The Gift of Friends
Those of you who know me well know I love meeting and making new friends, but I sure do love my old friends. New friends have a wonderful future together. They can do things that are new to each of their lives even though each one may have experienced them many times before their relationship began. This can create a freshness into each other's lives and bring a feeling of expectation to each new day. Just to hear their voice or see their face sparks a feeling of excitement and wonderment of what their next venture might be. We can do things with new friends we would never think of doing with old friends. I suppose the reason for this is, we are just sorta rooted and grounded in our old friendships, or, perhaps just set in our old ways and habits. And, that is not a bad thing.
Old friends; oh how wonderful. Old friends have a past together. Times of happiness, sadness, or times of going through each others trials together or raising their families together . Times of spontaneous laughter or just quiet times sitting together over a cup of coffee or tea. Knowing each other so well you finish each others sentences. Sometimes being separated by miles or by life situations . But, upon the next meeting, whether it has been years or days, pick up exactly where you were as though no time or distance has ever happened. Speaking of finishing each others sentences, this happened recently with one of my childhood friends, Betty Berthelot. We were sitting in one of our wonderful little downtown cafes and having the best of times. As we were getting ready to leave, we were talking to another customer, and I suppose we both were talking, for Betty laughingly said to the other person,
"Have you noticed, it takes two to finish this conversation?" A good example of knowing each other so well you can finish the other's sentence.
And comfort. Umm, the comfort of an old friendship. We all know the comfort of an old pair of shoes or that old faded worn out shirt or blouse. The newness slowly evolved into comfort. We can't wait to get into them. They feel so right. This is the way it is with old friendships.
New friendships, old friendships. They both are so important in our lives. New friendships eventually evolve into the old comfortable friendships, where perhaps in the beginning there may have been some pretense on each others part before we reached the comfortable stage.

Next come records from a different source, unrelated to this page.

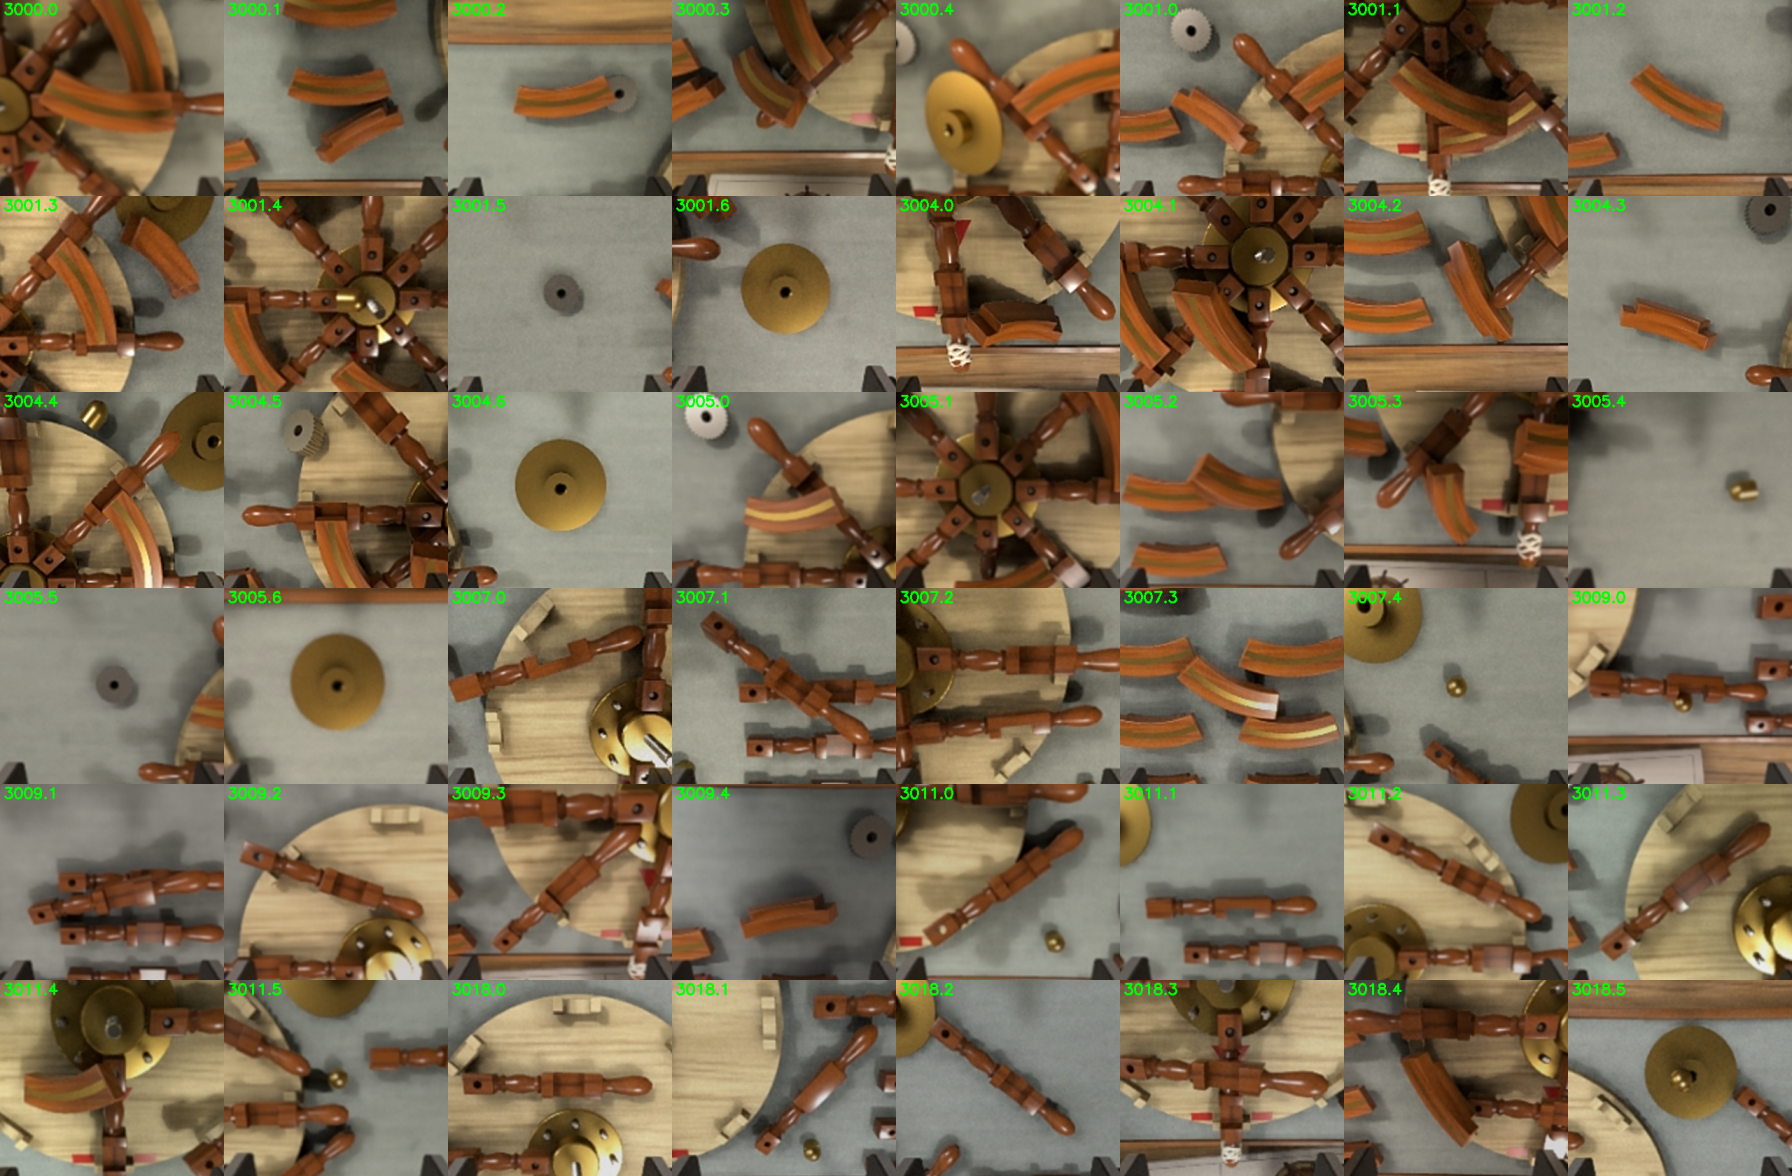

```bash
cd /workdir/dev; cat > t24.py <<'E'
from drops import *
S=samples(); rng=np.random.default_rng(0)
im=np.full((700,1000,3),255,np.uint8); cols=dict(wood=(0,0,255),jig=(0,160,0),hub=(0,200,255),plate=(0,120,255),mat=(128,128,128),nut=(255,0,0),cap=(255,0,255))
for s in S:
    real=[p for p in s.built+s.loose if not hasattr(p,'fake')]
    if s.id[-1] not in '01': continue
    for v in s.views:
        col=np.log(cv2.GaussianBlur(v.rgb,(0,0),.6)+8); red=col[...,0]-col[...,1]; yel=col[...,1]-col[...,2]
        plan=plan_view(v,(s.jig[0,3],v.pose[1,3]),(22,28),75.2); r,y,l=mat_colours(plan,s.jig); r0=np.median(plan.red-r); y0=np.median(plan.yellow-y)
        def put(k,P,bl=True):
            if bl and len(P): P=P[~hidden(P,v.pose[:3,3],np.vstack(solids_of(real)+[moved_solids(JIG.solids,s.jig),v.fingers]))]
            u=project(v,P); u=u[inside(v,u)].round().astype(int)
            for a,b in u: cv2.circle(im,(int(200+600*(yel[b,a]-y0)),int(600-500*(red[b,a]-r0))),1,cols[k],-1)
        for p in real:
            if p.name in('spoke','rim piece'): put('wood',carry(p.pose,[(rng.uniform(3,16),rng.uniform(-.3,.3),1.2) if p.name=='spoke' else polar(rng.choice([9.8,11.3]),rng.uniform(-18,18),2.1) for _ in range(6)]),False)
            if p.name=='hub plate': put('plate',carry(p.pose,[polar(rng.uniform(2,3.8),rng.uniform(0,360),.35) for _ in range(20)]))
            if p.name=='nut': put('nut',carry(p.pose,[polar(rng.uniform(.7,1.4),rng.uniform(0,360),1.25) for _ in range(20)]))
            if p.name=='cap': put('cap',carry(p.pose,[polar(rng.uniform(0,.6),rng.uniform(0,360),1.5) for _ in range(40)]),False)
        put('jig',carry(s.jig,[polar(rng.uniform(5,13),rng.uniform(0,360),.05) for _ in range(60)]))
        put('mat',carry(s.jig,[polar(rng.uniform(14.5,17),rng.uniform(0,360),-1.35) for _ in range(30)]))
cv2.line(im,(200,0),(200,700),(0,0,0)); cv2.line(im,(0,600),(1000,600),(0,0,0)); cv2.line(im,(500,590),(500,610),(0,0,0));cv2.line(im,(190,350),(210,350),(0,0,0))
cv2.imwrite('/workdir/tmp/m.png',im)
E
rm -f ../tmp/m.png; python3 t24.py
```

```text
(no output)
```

I believe we should have friends of all ages. Older people need the young in their lives and younger people need the elders in their lives. My mom once told me that she would have to pay someone to attend her funeral. What she was talking about was that at her age all her friends had either passed on or were in a nursing home. This is true for any of us who live to be old. My response was, "Mom, that is why I try to make as many young friends as I can." If we keep making friends younger than we are, we will always have someone in our lives.
Friends are important enough in our lives that the word of God talks about friendship; from choosing our friends to the way we treat our friends and how to have friends. Jesus said in John 15:13, "Greater love has no man that someone lay down his life for his friends." In the next verse He went on to call us his friends.
Friendships so often happen by accident, but they have to be cultivated and cared for.
In Proverbs 18:24, the Word also tells us how to have friends. "A man that hath friends must show himself friendly."
This was not initially the way my mind was headed for this columns, so cherish and take care of those old friendships and build new ones that will grow.
My heroes and heroines this column are my dear friends, whether by blood or by acquisition. Don't forget, you never know when you may show up as my hero or heroine.